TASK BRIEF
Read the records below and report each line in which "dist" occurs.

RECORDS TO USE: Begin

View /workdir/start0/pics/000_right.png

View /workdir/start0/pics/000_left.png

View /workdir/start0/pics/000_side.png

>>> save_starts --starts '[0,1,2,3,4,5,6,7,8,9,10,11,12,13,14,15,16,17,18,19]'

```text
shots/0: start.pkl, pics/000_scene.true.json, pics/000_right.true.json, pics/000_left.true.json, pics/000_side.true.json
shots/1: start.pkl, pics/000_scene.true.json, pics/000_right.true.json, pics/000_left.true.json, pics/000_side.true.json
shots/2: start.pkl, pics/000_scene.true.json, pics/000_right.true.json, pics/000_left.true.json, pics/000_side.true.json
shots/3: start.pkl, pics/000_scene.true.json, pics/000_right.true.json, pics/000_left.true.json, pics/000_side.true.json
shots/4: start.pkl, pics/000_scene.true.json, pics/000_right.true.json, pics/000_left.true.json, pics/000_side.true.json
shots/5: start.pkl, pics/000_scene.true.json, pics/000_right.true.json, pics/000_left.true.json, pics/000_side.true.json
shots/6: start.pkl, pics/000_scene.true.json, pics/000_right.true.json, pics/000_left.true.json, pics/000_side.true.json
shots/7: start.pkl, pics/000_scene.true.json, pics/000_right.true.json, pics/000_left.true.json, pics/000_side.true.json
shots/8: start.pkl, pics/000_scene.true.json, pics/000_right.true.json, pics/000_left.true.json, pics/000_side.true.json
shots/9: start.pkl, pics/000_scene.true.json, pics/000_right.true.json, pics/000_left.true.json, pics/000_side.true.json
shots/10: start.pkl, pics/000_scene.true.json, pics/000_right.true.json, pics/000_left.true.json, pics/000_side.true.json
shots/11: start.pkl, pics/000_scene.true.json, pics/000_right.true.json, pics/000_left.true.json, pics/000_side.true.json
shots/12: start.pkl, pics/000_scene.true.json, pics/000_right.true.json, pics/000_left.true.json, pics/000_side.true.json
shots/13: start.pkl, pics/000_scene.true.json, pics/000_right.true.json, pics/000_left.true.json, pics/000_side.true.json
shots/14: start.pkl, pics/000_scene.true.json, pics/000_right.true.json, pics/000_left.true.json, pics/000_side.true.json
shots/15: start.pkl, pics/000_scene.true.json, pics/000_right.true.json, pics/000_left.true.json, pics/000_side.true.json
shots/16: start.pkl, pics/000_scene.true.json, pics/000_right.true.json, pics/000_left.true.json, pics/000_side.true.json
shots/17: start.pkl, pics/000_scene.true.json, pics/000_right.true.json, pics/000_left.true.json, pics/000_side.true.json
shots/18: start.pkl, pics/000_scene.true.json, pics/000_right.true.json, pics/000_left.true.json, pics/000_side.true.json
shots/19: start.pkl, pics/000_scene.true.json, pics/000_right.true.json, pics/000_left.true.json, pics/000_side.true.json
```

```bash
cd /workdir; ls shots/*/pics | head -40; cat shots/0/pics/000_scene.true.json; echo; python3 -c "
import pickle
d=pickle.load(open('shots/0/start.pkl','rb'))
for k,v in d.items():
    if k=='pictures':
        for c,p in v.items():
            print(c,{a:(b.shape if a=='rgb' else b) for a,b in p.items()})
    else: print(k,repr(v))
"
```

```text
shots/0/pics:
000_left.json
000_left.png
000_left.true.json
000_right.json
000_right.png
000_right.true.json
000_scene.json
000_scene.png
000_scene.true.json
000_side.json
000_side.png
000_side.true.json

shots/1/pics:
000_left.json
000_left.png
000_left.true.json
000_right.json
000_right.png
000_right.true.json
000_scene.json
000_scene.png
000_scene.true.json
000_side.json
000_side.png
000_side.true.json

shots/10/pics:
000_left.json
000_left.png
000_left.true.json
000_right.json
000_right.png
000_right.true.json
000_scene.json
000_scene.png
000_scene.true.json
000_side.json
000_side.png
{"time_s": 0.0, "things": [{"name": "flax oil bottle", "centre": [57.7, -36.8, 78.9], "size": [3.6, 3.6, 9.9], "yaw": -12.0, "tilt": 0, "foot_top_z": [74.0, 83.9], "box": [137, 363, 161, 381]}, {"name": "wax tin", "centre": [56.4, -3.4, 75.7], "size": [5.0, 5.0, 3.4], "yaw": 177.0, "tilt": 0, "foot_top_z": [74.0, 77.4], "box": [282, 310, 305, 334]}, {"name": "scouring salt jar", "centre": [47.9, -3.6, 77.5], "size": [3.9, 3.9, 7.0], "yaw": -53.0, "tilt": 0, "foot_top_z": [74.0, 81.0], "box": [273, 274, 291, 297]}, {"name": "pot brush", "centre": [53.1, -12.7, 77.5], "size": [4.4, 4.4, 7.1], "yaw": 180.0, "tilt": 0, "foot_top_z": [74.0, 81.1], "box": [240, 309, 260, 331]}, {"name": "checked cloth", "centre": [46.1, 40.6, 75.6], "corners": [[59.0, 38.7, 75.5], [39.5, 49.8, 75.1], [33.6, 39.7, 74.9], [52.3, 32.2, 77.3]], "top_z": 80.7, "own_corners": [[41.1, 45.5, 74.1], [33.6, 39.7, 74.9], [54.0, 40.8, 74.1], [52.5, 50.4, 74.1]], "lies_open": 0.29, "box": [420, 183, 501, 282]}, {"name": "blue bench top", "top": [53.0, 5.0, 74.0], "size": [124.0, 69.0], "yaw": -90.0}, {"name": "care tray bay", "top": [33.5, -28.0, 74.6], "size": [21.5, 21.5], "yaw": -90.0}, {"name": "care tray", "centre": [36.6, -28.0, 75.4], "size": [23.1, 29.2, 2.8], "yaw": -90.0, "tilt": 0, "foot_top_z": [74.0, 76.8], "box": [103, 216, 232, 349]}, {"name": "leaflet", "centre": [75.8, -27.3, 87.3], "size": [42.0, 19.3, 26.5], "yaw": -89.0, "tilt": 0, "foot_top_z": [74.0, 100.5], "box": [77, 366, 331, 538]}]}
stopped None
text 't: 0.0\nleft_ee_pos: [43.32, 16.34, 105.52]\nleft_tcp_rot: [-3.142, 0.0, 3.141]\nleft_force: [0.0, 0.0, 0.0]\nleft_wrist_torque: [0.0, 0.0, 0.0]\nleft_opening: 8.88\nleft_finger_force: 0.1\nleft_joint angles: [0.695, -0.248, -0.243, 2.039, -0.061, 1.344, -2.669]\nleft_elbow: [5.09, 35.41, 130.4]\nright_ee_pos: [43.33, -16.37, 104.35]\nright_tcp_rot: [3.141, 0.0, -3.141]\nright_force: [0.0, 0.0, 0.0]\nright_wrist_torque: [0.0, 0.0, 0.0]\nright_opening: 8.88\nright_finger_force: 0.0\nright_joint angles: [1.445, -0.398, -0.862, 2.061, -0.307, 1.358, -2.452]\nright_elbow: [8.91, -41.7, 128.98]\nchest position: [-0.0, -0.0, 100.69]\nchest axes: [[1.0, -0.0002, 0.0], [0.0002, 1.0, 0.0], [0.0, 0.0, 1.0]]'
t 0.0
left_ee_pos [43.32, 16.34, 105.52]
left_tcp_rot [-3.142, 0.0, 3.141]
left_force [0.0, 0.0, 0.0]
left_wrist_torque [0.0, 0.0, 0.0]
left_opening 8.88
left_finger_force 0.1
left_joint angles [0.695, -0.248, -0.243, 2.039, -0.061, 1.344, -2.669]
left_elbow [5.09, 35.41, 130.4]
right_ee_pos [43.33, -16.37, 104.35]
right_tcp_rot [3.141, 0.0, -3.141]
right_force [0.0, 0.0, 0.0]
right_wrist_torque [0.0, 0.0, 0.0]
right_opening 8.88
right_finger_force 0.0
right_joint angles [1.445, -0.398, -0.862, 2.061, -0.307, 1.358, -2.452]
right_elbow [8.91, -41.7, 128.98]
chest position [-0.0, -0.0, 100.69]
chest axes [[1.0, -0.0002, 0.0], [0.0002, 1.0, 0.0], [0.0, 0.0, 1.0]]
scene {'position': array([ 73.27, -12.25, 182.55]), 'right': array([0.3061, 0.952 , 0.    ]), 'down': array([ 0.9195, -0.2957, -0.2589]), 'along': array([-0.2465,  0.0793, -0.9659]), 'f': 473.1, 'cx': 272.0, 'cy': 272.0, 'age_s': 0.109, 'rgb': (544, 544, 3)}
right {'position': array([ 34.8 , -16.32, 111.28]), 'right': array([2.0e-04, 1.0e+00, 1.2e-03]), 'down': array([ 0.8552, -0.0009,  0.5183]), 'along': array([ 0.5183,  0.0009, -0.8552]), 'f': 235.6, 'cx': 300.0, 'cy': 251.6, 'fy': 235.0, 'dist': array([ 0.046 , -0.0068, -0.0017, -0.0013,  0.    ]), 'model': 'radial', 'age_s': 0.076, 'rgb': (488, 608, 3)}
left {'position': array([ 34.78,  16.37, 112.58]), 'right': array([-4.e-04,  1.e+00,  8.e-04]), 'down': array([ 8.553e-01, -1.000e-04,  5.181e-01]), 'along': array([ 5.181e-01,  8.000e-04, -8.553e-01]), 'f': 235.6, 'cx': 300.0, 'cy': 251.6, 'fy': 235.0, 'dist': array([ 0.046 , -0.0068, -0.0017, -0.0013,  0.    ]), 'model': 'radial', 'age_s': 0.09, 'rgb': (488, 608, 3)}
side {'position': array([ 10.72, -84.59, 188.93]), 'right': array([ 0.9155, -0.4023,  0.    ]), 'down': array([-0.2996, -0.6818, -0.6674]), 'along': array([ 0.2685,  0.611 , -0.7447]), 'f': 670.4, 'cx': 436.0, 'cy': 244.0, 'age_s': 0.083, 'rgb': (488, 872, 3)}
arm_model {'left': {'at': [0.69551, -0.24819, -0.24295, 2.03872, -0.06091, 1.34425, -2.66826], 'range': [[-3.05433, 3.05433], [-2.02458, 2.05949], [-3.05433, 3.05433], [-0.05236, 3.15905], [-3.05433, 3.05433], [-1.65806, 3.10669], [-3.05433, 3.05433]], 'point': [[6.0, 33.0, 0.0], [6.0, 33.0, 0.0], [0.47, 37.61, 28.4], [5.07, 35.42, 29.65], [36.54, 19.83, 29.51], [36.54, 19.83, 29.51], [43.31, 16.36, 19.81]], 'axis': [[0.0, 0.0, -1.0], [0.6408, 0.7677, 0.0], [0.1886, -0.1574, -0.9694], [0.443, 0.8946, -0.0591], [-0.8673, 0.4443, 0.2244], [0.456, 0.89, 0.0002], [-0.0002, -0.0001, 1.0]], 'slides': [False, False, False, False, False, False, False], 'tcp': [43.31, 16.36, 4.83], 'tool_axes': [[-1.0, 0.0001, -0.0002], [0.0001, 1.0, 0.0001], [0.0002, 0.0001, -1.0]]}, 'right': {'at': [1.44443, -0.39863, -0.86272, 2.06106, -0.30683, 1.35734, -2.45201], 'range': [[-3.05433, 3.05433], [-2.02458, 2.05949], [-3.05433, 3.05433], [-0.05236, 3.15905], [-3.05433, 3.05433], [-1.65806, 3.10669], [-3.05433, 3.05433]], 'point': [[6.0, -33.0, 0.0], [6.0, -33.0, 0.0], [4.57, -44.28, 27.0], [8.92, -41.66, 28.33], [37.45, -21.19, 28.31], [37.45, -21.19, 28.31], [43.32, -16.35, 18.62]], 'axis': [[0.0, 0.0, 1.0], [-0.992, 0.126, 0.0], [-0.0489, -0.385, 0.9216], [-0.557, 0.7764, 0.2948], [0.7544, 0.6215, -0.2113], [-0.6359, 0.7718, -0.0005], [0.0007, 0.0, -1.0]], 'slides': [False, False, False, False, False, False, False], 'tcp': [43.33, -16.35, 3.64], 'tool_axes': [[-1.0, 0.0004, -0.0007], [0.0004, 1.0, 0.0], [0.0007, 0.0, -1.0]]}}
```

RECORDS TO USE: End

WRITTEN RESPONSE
right {'position': array([ 34.8 , -16.32, 111.28]), 'right': array([2.0e-04, 1.0e+00, 1.2e-03]), 'down': array([ 0.8552, -0.0009,  0.5183]), 'along': array([ 0.5183,  0.0009, -0.8552]), 'f': 235.6, 'cx': 300.0, 'cy': 251.6, 'fy': 235.0, 'dist': array([ 0.046 , -0.0068, -0.0017, -0.0013,  0.    ]), 'model': 'radial', 'age_s': 0.076, 'rgb': (488, 608, 3)}
left {'position': array([ 34.78,  16.37, 112.58]), 'right': array([-4.e-04,  1.e+00,  8.e-04]), 'down': array([ 8.553e-01, -1.000e-04,  5.181e-01]), 'along': array([ 5.181e-01,  8.000e-04, -8.553e-01]), 'f': 235.6, 'cx': 300.0, 'cy': 251.6, 'fy': 235.0, 'dist': array([ 0.046 , -0.0068, -0.0017, -0.0013,  0.    ]), 'model': 'radial', 'age_s': 0.09, 'rgb': (488, 608, 3)}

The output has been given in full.